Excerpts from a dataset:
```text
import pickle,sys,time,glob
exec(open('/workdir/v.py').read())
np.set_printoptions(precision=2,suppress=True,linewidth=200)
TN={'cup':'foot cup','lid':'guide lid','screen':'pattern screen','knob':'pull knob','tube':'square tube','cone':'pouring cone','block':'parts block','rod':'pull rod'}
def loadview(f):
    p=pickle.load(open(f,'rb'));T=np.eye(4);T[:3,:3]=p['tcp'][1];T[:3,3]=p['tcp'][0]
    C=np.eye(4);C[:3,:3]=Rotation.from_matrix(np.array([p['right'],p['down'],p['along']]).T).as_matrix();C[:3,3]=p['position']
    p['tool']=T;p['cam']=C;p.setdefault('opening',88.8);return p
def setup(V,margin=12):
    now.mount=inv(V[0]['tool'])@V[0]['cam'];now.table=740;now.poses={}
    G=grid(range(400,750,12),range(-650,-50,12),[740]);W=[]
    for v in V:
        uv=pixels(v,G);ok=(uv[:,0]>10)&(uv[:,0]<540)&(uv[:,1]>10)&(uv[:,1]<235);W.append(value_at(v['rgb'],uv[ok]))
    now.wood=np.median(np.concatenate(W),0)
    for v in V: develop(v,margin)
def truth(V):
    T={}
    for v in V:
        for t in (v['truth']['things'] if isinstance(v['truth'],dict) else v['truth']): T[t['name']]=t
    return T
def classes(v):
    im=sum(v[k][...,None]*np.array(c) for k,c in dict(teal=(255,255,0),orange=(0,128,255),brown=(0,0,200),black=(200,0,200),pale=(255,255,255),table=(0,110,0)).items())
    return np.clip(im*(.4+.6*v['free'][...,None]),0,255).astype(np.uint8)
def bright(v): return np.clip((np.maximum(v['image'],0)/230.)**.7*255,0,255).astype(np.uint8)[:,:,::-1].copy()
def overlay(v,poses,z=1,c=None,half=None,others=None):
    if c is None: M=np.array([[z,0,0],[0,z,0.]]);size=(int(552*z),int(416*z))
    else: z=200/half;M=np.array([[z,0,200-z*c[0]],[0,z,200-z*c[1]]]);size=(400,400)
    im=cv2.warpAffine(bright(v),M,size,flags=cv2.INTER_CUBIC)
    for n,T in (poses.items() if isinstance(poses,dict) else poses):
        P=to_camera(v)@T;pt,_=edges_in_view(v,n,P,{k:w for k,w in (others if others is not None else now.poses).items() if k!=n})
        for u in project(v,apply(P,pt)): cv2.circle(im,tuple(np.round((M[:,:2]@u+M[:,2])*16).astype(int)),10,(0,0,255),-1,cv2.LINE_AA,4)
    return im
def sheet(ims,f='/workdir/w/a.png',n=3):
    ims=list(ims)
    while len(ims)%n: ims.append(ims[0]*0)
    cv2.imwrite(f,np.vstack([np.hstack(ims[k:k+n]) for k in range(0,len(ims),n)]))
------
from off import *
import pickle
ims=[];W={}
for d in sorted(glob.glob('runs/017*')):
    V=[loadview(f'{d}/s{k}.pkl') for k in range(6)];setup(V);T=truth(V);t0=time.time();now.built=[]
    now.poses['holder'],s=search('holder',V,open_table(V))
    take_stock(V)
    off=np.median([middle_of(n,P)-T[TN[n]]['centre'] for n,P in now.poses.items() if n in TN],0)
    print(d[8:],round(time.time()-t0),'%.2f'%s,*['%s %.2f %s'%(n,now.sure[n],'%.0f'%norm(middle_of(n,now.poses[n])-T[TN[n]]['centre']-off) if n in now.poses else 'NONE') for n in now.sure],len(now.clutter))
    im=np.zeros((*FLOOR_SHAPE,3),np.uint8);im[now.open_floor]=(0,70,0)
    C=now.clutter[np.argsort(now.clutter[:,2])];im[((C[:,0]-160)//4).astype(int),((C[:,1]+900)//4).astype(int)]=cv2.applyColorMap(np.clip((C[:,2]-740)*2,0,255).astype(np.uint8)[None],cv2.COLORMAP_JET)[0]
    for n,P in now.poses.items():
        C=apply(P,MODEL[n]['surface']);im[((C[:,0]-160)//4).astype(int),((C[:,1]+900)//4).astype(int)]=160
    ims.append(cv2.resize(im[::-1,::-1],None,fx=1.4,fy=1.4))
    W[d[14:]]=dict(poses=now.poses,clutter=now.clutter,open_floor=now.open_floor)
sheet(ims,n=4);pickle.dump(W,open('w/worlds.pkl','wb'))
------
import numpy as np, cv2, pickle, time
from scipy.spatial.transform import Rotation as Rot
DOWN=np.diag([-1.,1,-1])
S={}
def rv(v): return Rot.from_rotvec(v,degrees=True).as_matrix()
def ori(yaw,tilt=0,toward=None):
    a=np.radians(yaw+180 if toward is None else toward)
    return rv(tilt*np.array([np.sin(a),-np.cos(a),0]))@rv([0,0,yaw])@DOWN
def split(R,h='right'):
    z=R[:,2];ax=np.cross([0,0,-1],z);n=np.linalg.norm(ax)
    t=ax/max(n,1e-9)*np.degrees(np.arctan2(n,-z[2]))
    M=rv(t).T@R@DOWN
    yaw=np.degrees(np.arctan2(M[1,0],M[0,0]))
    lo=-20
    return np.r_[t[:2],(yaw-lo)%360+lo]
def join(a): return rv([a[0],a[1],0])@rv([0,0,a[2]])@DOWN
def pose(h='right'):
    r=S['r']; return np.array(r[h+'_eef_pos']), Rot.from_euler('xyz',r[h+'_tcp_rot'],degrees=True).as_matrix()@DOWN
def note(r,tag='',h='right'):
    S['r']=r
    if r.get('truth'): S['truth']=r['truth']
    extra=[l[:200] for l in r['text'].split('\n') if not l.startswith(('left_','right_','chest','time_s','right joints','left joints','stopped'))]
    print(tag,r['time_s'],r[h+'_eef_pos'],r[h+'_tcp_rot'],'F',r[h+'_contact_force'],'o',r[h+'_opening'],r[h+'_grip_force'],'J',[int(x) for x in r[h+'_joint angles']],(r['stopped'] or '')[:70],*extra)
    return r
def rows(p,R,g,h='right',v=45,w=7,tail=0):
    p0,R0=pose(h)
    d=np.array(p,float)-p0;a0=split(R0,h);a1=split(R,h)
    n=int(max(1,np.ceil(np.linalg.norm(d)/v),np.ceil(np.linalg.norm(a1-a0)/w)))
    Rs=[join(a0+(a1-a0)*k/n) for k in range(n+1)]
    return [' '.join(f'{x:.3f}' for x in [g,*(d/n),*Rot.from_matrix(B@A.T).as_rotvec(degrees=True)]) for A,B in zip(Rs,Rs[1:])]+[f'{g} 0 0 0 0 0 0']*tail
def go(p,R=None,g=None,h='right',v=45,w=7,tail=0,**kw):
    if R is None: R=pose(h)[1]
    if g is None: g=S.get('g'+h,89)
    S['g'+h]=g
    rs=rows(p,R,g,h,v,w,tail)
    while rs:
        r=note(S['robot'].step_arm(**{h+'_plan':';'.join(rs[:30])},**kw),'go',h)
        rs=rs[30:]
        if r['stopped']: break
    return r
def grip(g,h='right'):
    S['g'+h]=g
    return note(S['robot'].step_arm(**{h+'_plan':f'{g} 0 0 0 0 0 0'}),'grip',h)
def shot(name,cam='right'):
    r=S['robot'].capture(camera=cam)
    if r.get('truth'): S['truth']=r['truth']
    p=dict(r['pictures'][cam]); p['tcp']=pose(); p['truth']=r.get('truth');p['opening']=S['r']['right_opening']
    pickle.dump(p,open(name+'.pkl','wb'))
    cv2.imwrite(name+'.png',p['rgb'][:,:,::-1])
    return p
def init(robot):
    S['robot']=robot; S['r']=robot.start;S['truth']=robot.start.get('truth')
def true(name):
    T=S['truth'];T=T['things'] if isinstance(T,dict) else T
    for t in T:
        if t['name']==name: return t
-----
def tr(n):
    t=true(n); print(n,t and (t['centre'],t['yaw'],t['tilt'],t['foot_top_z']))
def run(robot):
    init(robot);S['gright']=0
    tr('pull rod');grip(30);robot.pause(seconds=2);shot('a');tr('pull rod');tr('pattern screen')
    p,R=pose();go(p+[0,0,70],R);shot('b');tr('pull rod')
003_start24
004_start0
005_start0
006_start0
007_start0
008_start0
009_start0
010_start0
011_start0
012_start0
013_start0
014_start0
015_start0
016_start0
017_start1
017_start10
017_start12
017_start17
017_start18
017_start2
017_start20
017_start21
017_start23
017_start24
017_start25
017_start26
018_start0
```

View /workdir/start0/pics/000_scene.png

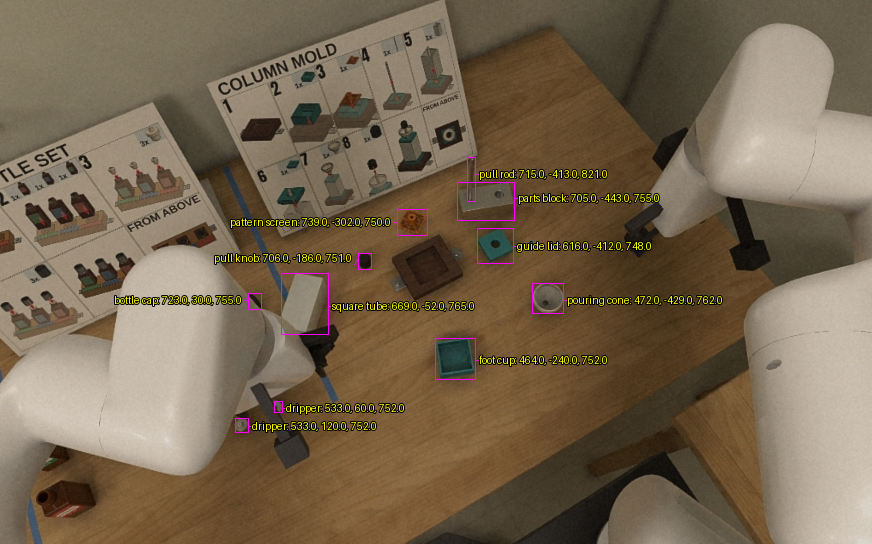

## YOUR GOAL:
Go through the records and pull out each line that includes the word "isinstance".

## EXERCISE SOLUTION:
        for t in (v['truth']['things'] if isinstance(v['truth'],dict) else v['truth']): T[t['name']]=t
    for n,T in (poses.items() if isinstance(poses,dict) else poses):
    T=S['truth'];T=T['things'] if isinstance(T,dict) else T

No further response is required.